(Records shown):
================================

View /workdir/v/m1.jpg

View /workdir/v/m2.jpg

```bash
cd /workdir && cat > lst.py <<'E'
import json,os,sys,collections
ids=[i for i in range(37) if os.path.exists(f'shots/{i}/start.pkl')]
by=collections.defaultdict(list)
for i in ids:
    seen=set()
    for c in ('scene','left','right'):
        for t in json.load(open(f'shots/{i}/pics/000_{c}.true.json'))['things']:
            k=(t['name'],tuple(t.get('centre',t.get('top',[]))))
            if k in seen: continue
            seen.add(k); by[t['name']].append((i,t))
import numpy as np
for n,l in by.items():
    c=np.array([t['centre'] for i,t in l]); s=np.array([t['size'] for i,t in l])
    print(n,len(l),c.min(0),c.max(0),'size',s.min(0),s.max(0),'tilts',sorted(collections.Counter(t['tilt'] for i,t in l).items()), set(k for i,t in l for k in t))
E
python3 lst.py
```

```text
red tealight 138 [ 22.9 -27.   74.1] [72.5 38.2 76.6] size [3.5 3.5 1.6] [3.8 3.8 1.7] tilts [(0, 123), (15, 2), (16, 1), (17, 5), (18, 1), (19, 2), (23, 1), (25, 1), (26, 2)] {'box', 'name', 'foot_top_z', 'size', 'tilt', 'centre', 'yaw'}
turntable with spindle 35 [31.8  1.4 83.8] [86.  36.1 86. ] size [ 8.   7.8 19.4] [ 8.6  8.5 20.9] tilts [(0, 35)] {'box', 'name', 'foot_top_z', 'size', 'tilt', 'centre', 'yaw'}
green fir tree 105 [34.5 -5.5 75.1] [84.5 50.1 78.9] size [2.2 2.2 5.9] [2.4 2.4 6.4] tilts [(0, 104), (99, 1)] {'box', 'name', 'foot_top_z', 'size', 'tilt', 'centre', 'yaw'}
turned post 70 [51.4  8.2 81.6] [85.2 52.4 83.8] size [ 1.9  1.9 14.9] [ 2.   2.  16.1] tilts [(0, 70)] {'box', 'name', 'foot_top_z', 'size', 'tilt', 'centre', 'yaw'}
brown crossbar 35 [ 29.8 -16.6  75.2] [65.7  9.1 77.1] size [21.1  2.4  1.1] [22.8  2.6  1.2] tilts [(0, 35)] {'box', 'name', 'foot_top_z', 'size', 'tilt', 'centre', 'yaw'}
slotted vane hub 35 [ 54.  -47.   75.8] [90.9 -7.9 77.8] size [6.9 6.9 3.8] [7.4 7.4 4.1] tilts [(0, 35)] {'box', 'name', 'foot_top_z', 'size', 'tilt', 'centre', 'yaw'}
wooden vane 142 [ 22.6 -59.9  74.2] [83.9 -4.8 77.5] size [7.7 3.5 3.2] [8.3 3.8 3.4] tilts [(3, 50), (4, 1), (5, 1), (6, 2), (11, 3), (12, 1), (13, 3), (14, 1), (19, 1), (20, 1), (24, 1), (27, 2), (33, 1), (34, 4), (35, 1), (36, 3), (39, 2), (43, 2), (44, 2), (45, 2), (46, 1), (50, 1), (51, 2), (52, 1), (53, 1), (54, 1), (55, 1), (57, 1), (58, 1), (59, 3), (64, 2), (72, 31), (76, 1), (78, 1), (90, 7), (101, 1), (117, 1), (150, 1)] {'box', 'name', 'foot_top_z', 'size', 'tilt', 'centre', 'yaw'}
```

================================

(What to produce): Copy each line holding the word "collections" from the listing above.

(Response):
import json,os,sys,collections
by=collections.defaultdict(list)
    print(n,len(l),c.min(0),c.max(0),'size',s.min(0),s.max(0),'tilts',sorted(collections.Counter(t['tilt'] for i,t in l).items()), set(k for i,t in l for k in t))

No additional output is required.